IGNORANCE IS STRENGTH. If you're interested in getting a taste of the burgeoning grass-roots support for a quasi-fascist understanding of American politics, take a gander at this email sent to Jonah Goldberg. It starts with the sentiment that "Analyzing a war, especially publicly, right in the middle of the fight is a terrible thing to do," and continues from there. Can you imagine that -- analyzing a war, and not just analyzing it, but doing so in public not after the fight, but while the war is happening! Why, it's almost as if we're living in some kind of "democracy" wherein policy decisions are subject to criticism and debate. He'll have none of that; after all "Our enemies see our own pop culture criticize the war. Our enemies see Senators, Congressmen, and politicians question why we are still there and if it is still worth it." Yes, it's true, not only conservative pundits but cultural figures and even the people's elected representatives in Congress and aspirants to political office are commenting, sometimes critically, on the conduct of the incumbent administration.

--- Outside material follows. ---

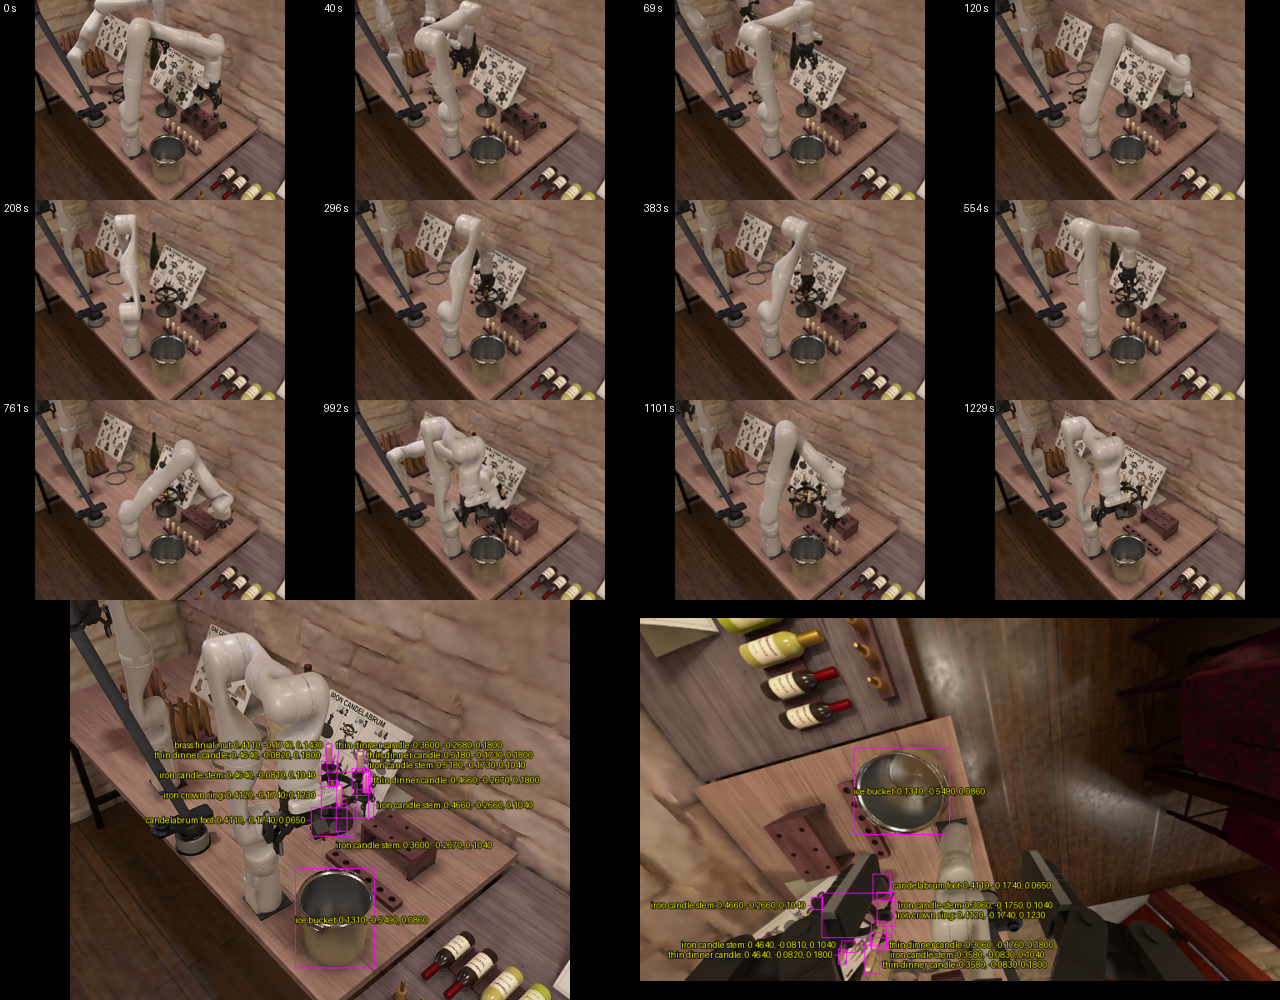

In some ways more distressing than the email itself is Jonah's response in which he correctly stands up for his right to write columns about the war but feels compelled to include the qualification that "I think it's pretty clear I still support the effort in Iraq," as if to concede the point that the mere existence of actual detractors of current policies is an urgent threat to the Republic. We can expect this to get much, much worse when, inevitably, we do wind up leaving Iraq.